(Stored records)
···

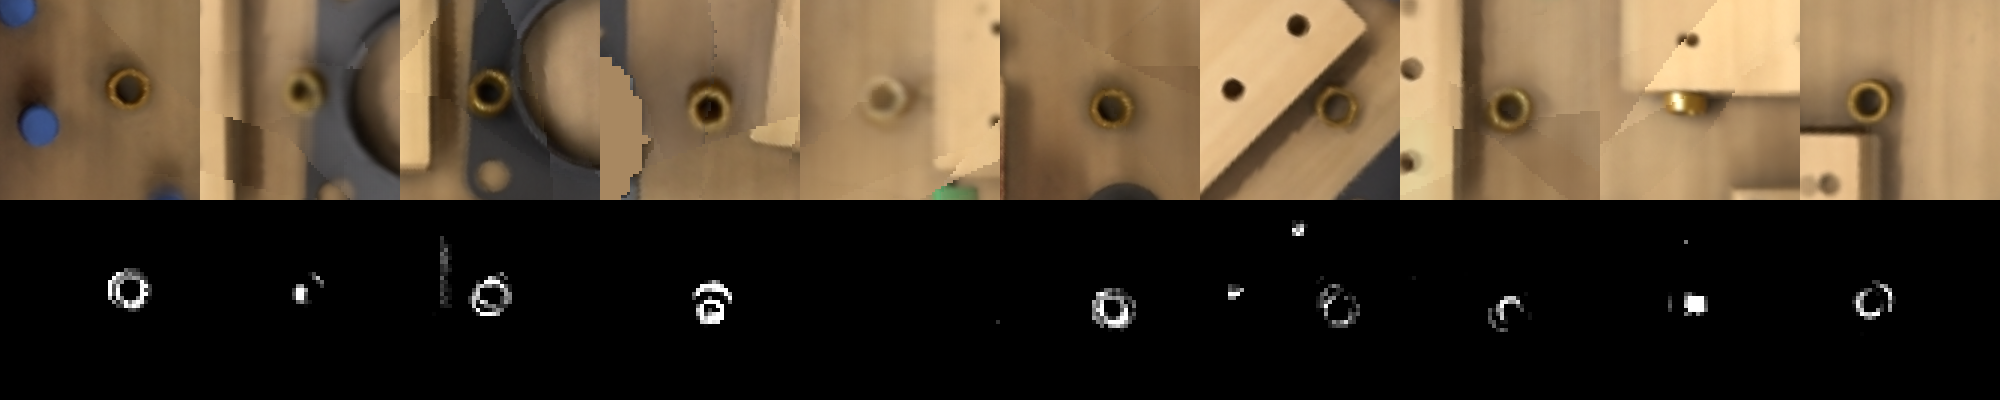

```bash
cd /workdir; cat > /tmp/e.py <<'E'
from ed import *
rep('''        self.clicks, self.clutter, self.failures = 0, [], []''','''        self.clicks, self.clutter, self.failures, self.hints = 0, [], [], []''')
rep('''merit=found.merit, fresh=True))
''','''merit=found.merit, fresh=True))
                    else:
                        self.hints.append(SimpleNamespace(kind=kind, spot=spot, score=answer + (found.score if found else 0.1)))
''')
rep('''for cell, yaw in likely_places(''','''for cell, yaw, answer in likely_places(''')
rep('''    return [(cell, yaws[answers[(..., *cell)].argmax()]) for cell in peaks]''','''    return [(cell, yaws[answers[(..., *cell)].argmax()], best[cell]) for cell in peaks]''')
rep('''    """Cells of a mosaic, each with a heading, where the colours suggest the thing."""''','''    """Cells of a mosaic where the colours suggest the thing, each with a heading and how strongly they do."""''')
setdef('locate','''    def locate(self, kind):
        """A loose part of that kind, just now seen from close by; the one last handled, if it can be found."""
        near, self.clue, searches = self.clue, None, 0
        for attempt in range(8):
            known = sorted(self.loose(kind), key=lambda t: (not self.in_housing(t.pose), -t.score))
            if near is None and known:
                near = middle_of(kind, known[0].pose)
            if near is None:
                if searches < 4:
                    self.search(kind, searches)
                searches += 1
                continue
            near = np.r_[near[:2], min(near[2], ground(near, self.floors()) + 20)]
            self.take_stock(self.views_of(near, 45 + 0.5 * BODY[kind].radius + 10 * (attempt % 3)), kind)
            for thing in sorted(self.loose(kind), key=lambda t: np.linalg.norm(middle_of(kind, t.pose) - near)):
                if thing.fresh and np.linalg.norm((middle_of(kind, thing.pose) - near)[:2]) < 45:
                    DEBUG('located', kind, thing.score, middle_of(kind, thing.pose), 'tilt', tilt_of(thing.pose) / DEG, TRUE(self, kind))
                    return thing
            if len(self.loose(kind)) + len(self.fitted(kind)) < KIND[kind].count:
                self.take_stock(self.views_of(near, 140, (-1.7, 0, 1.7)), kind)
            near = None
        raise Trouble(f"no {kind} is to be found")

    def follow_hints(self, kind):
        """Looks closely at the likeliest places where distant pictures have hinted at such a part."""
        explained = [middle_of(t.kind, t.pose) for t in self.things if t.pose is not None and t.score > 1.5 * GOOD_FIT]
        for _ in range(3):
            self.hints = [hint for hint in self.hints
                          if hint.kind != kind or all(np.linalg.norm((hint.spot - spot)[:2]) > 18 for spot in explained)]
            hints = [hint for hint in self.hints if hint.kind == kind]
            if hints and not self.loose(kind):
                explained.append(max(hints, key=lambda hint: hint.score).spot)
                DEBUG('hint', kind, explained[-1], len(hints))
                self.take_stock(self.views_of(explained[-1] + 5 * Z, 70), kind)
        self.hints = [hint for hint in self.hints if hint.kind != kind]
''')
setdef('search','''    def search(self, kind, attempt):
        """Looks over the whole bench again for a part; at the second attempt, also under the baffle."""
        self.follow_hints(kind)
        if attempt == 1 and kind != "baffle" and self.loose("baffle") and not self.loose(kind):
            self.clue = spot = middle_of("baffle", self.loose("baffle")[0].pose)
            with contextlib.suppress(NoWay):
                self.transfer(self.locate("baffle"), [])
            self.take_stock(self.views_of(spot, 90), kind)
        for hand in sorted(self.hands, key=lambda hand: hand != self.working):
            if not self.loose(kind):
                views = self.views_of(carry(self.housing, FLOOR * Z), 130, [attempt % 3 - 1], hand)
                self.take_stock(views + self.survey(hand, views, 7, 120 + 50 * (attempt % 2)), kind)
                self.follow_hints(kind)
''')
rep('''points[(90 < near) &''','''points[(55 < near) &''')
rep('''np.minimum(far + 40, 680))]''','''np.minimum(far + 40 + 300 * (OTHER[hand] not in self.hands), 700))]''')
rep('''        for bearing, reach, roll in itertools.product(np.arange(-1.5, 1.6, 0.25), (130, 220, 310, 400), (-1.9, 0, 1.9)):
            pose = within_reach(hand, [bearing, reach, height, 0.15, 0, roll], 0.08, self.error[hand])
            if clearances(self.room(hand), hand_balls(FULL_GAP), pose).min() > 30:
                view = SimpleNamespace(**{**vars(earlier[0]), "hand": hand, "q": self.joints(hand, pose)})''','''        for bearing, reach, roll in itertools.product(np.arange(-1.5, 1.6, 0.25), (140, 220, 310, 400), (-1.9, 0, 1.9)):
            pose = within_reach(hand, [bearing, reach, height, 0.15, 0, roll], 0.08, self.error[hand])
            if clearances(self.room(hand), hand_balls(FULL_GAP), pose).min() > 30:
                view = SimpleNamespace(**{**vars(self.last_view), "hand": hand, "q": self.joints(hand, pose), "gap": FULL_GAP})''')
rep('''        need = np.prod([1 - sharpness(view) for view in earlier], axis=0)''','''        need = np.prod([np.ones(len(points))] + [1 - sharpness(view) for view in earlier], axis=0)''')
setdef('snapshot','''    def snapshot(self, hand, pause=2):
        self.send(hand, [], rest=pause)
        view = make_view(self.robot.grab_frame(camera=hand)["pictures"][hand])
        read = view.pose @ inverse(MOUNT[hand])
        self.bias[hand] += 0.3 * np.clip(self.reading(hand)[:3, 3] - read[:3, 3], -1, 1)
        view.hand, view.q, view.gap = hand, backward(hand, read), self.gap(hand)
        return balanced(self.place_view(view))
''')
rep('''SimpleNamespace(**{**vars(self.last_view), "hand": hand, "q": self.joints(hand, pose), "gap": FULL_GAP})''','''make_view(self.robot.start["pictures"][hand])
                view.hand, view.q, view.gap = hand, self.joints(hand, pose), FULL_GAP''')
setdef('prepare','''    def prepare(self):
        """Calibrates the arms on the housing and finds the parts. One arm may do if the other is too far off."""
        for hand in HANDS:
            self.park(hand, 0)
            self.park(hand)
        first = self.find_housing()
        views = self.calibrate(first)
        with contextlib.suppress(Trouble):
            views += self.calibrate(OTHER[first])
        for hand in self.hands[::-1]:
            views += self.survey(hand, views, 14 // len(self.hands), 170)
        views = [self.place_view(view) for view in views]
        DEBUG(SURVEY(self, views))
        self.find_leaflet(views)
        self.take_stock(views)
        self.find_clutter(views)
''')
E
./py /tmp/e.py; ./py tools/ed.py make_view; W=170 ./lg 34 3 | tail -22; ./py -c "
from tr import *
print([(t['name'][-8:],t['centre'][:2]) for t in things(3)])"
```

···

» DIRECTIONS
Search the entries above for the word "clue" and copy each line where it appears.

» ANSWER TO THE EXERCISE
        near, self.clue, searches = self.clue, None, 0
            self.clue = spot = middle_of("baffle", self.loose("baffle")[0].pose)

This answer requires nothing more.